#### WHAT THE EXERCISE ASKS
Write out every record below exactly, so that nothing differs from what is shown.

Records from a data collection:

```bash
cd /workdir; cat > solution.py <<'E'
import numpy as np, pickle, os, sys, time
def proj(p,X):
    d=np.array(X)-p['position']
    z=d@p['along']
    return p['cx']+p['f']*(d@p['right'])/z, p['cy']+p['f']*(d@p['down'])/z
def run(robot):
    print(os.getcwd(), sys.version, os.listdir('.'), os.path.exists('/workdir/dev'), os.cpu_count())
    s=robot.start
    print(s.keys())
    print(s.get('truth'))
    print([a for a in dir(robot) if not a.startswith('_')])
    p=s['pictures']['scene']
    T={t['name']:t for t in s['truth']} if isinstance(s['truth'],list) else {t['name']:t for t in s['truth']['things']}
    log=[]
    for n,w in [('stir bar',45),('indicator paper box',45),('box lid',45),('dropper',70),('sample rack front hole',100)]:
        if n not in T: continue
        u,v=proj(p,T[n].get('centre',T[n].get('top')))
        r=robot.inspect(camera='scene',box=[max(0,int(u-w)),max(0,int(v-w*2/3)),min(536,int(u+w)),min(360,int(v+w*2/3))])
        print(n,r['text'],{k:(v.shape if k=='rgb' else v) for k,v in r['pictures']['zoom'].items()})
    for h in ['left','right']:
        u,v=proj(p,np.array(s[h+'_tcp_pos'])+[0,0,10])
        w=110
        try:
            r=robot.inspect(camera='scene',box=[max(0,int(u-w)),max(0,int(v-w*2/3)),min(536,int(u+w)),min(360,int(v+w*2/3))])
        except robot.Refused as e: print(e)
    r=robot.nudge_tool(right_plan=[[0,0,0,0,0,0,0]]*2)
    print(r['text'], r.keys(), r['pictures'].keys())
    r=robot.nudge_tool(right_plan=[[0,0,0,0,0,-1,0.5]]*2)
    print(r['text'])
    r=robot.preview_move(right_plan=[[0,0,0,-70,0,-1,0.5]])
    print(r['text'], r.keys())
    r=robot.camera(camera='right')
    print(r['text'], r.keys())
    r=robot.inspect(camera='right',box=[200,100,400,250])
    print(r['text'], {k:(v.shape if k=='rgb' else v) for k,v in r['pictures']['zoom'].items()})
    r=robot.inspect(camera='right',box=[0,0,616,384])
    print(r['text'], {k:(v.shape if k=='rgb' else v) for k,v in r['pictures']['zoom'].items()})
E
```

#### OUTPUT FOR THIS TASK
```bash
cd /workdir; cat > solution.py <<'E'
import numpy as np, pickle, os, sys, time
def proj(p,X):
    d=np.array(X)-p['position']
    z=d@p['along']
    return p['cx']+p['f']*(d@p['right'])/z, p['cy']+p['f']*(d@p['down'])/z
def run(robot):
    print(os.getcwd(), sys.version, os.listdir('.'), os.path.exists('/workdir/dev'), os.cpu_count())
    s=robot.start
    print(s.keys())
    print(s.get('truth'))
    print([a for a in dir(robot) if not a.startswith('_')])
    p=s['pictures']['scene']
    T={t['name']:t for t in s['truth']} if isinstance(s['truth'],list) else {t['name']:t for t in s['truth']['things']}
    log=[]
    for n,w in [('stir bar',45),('indicator paper box',45),('box lid',45),('dropper',70),('sample rack front hole',100)]:
        if n not in T: continue
        u,v=proj(p,T[n].get('centre',T[n].get('top')))
        r=robot.inspect(camera='scene',box=[max(0,int(u-w)),max(0,int(v-w*2/3)),min(536,int(u+w)),min(360,int(v+w*2/3))])
        print(n,r['text'],{k:(v.shape if k=='rgb' else v) for k,v in r['pictures']['zoom'].items()})
    for h in ['left','right']:
        u,v=proj(p,np.array(s[h+'_tcp_pos'])+[0,0,10])
        w=110
        try:
            r=robot.inspect(camera='scene',box=[max(0,int(u-w)),max(0,int(v-w*2/3)),min(536,int(u+w)),min(360,int(v+w*2/3))])
        except robot.Refused as e: print(e)
    r=robot.nudge_tool(right_plan=[[0,0,0,0,0,0,0]]*2)
    print(r['text'], r.keys(), r['pictures'].keys())
    r=robot.nudge_tool(right_plan=[[0,0,0,0,0,-1,0.5]]*2)
    print(r['text'])
    r=robot.preview_move(right_plan=[[0,0,0,-70,0,-1,0.5]])
    print(r['text'], r.keys())
    r=robot.camera(camera='right')
    print(r['text'], r.keys())
    r=robot.inspect(camera='right',box=[200,100,400,250])
    print(r['text'], {k:(v.shape if k=='rgb' else v) for k,v in r['pictures']['zoom'].items()})
    r=robot.inspect(camera='right',box=[0,0,616,384])
    print(r['text'], {k:(v.shape if k=='rgb' else v) for k,v in r['pictures']['zoom'].items()})
E
```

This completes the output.